While I agree the work of organizations such as the ICT fosters a retaliatory stance on the part of China, there may need to be a bit of "Middle Way' thinking in considering those issues can be addressed and assuaged versus those that cannot.

It is no surprise that 25 years of legislative posturing on the part of governments has done little to promote freedom, autonomy or cultural preservation within TIbet, however, I pose to all of you who read this thread, who outside the confines of Tibet and China can reach inside and work to facilitate and foster positive change?

The last time I checked, China rebuffs anyone and everyone when it comes to human rights, environmental issues, economics, etc. Pick a topic, they do not listen.

What CAN outside organizations do? Is it time to focus on big business, corporate enterprise that seeks to profit from China's cheap labor, lack of environmental policies, and mega-mass production capabilities?

What about those companies that are complicit with the PRC? Internet companies such as Google and Yahoo? What about tech companies such as Cisco that provide resources which are used to repress information and education, or other foreign entities with facial and gait recognition systems? Canadian companies selling the PRC drilling equipment to rob the plateau of natural resources?

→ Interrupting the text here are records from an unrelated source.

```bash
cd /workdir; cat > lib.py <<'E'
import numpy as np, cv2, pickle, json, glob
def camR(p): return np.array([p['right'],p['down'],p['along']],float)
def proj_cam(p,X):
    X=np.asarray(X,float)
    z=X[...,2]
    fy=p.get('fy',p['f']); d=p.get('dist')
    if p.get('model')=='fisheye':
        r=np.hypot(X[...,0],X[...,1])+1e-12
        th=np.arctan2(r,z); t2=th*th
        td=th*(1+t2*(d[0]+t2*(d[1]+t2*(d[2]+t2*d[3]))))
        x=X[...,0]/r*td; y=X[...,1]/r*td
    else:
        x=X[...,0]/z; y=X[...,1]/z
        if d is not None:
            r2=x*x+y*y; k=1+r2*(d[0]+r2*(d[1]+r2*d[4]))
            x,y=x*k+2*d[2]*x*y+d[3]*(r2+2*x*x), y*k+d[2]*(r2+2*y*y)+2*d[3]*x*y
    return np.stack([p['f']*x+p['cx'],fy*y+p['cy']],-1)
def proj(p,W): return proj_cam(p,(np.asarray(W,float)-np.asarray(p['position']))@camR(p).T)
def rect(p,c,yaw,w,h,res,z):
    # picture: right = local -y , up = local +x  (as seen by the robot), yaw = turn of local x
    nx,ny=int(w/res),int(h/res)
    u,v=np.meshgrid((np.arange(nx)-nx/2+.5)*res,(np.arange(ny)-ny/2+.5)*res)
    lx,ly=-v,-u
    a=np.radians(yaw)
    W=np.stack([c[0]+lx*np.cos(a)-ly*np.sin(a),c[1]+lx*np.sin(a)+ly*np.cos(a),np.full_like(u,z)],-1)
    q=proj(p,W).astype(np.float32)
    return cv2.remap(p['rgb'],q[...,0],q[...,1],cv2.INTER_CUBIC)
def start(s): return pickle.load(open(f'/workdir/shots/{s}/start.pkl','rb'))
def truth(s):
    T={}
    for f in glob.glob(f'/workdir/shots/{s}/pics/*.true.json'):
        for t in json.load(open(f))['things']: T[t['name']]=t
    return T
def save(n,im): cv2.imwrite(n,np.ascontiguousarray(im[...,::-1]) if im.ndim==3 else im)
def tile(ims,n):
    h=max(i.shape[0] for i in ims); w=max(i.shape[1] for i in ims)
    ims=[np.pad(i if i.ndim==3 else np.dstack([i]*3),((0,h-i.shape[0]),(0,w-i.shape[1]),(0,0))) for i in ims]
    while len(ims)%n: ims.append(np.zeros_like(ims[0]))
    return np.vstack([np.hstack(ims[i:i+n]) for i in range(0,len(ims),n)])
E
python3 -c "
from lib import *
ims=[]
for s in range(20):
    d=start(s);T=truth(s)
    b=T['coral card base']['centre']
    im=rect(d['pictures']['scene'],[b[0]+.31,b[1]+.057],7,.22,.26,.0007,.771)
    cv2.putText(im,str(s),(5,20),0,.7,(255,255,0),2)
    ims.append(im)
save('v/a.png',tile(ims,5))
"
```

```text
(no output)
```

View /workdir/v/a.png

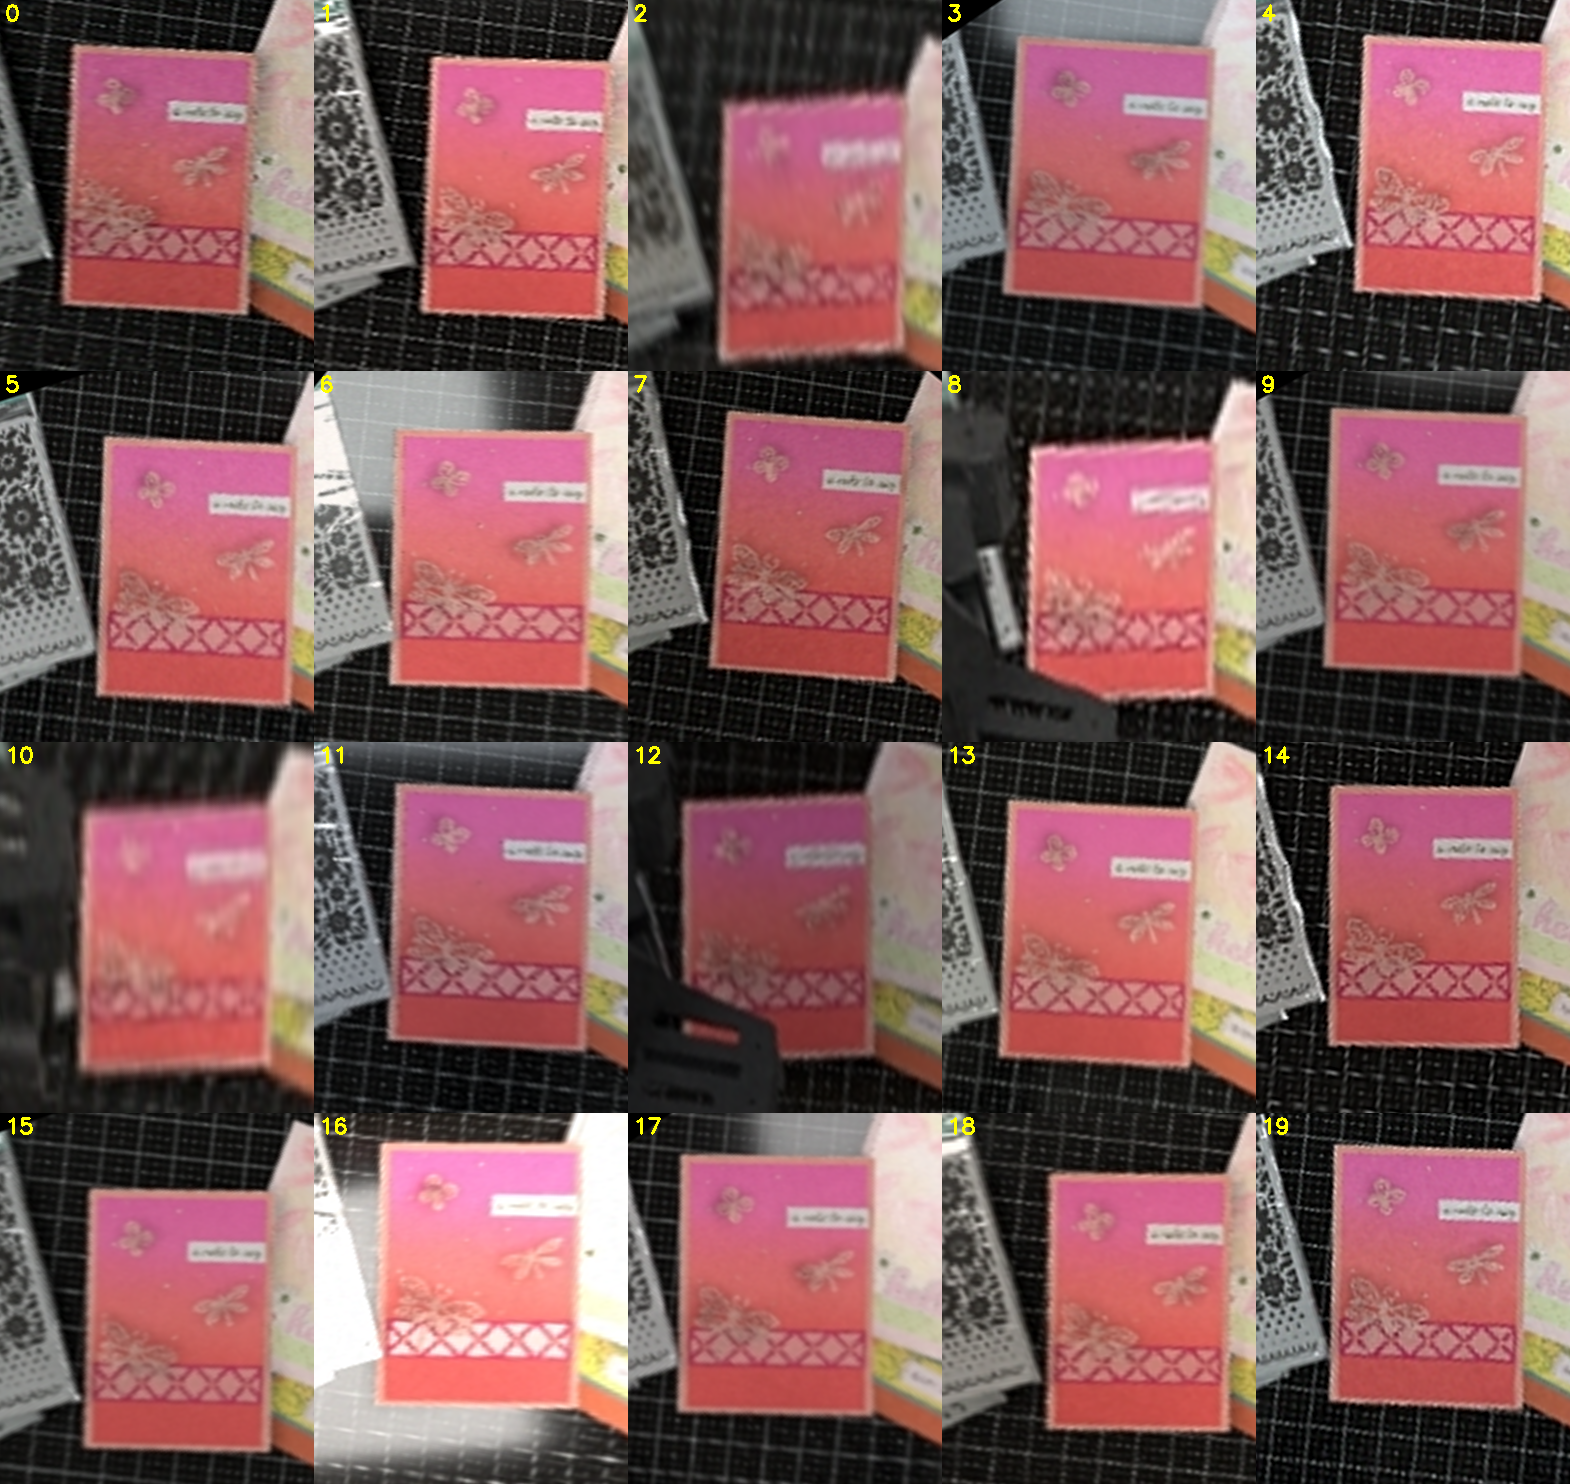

I posit the movement has stalled, through no fault of the TSGs. It is a matter of understanding what reach they have, what they've worked toward and can work to change in the future, and working toward that end. To say the external movement has failed to promote change inside Tibet is to assume, wrongly, that any movement outside the TAR has that much reach and power to alter the political and cultural situation. Context, it's all about context.

Only those who live within the turmoil can resolve to change it. All anyone else can do from the sidelines is support as best they are able.

At 1:30 PM, August 15, 2013, Blogger blogdai said...

Answering your comment in a new column now!


At 5:50 PM, August 17, 2013, Anonymous Anonymous said...

Would you have us do nothing to help Tibetans then? You are awfully critical of the work millions do every day on behalf of Tibetans.

What have you done?

At 8:46 PM, August 17, 2013, Blogger blogdai said...

Tibetans don't need another school, or another health clinic,and they certainly don't need our Western money--they're rolling in it.

No one says to quit what you're doing, just try to focus on solving the problem for a change. Tibetans have enough of our band-aids.

For me, immolations have taken a toll. What I can do right now is socially immolate myself and call out everything that my 20 years of experience sees as being a failure in the Tibetan movement. Regardless of the social costs or friendships lost.